NannyGythaOgg · 11/01/2022 12:07

Along with the above, I think it is quite clear that the government/Boris Johnson did not expect compliance on anything like the level there was.

He knew he wouldn't comply, his Dad didn't comply and has always been a rule breaker, and part of the conservative ideology is individual freedom and responsibility for self. He, I think, totally expected, people to bend and manipulate the rules, not decide that they weren't harsh enough and make up their own even more severe restrictions.

justasking111 · 11/01/2022 12:23

Boris accepted folks wouldnt comply whereas drake is trying to control Chester city FC because some of their pitch is over the border. He demanded they closed but no they could have any money because they're an English team.

Meanwhile Swansea FC away games are supported by Welsh fans across the border.

The six Nations rugby are looking at booking Welsh matches across the border drakeford is having a conniption threatening all sorts

Worldgonecrazy · 11/01/2022 14:00

Twitter just reminded me of this particularly horrific piece of social engineering.

These are the things that make me wonder how much of the social engineering has been because we are just ‘lab rats’ and those doing the engineering want to check which buttons are easiest to push?

Well I bent the rules all the fucking time! Because it was bot a secret that those making the rules were doing the same.

So glad that my family was only negatively impacted a couple of times by roolz followers, though I have despaired of some of my friends who have spent 2 years absolutely terrified of covid yet haven’t joined the dots yet.

ADs and The Brave New World
justasking111 · 11/01/2022 14:19

Jakers watching Babylon 5 series 2 episode 16 the formation of the night watch, 50 credits a week for snitching on neighbors.

Bearing in mind this was televised in the 90s. They understood the nudge theory then 🙈

110APiccadilly · 11/01/2022 21:58

Am I right in thinking that T cell immunity means that having had some colds might have been a protective factor? I remember this being discussed ages ago in the context of why children didn't generally get as ill.

So, would that mean that we actually placed at least some people more at risk by locking down? Particularly children (there's a surprise).

Buzzinwithbez · 11/01/2022 22:25

@Taswama

And if 20% have tested positive (PCR presumably) how many more have had it?

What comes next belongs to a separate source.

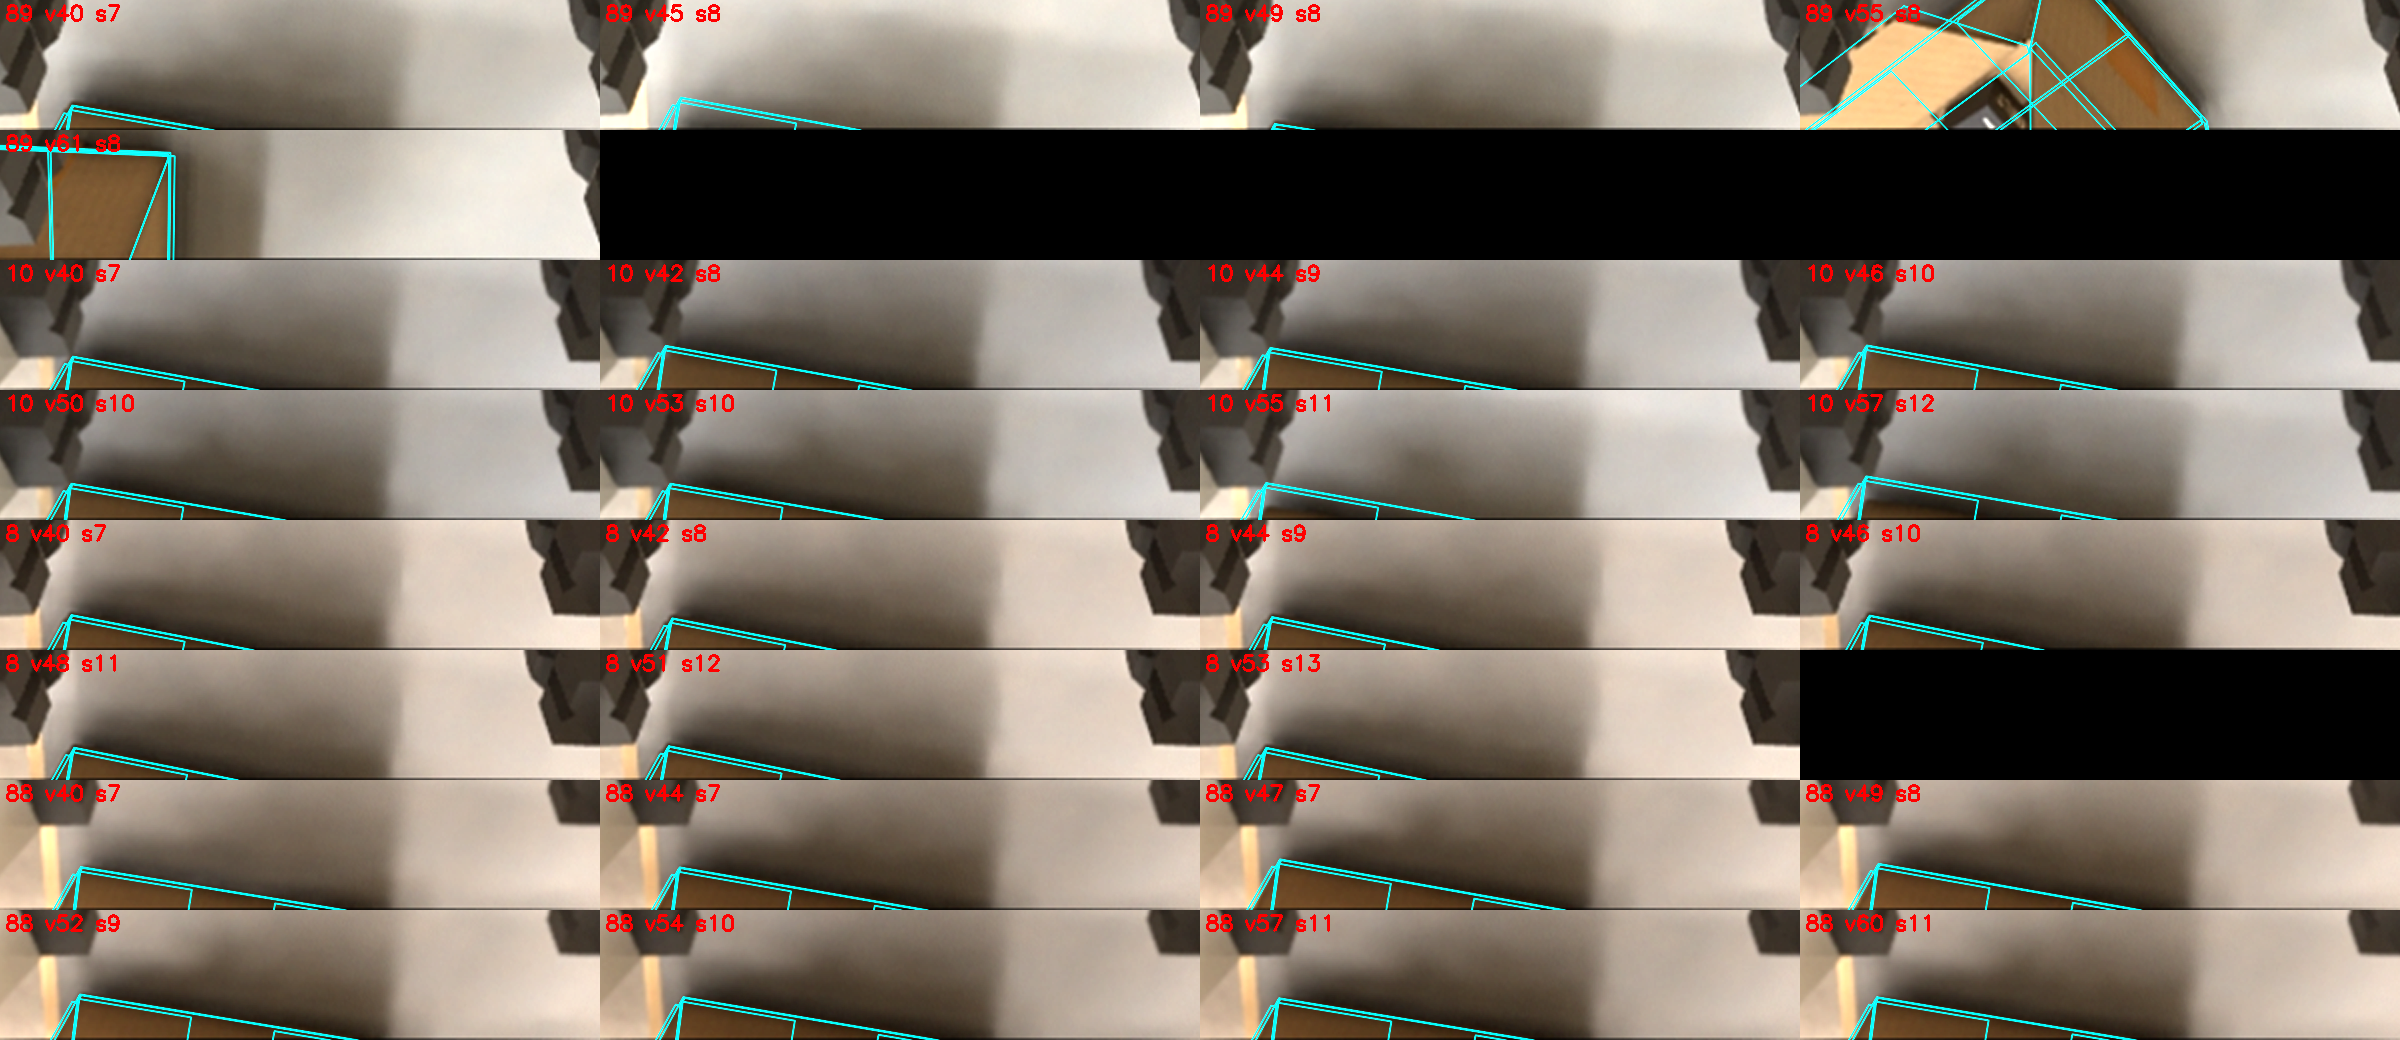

I'm sure there is a not that smalll proportion of the population who can't afford to isolate so are not testing at all.

I think large families are unlikely to all have testing. Out of our family, 3 of 7 for it confirmed by PCR. The rest of us felt there was no need as it was clear we all had it. My friend's family was similar. One of the adults and 2 of the children didn't test, meaning only 2 confirmed cases in a family of 5. Less than 50 percent confirmed by PCR, despite all having it.
Buzzinwithbez · 11/01/2022 22:48

@Worldgonecrazy

Argh!! It is so frustrating reading Twitter. Lots of ‘I followed the rules because I’m not a selfish star and wanted to protect xxxxx’.

Is this a form of cognitive self protection.

It’s harsh but the actual truth is ‘I followed a rule that didn’t make sense and the people who made the rule knew it didn’t make sense, which is why the people who made the rule didn’t follow or.’

Downing Street held parties because they knew there was little risk.

I am desperately sorry for everyone who has been damaged by following the rules, and many of them will never get that time back, but I do think that the population as a whole should bear some collective responsibility about behaviours, particularly the crazy dementors!

I agree. I also don't feel people took enough time to understand what the law actually was and people who pointed it out were accused of looking for loopholes and wanting to kill grannies. To some extent I get it, even the police enforced rules they thought were in the spirit of the law, but not actual law. But lots of heart ache could have been saved if people had only taken time to understand that the exceptions were there for very important reasons and that they were suitably vague that a lot of these heartbreaking stories could have been very different.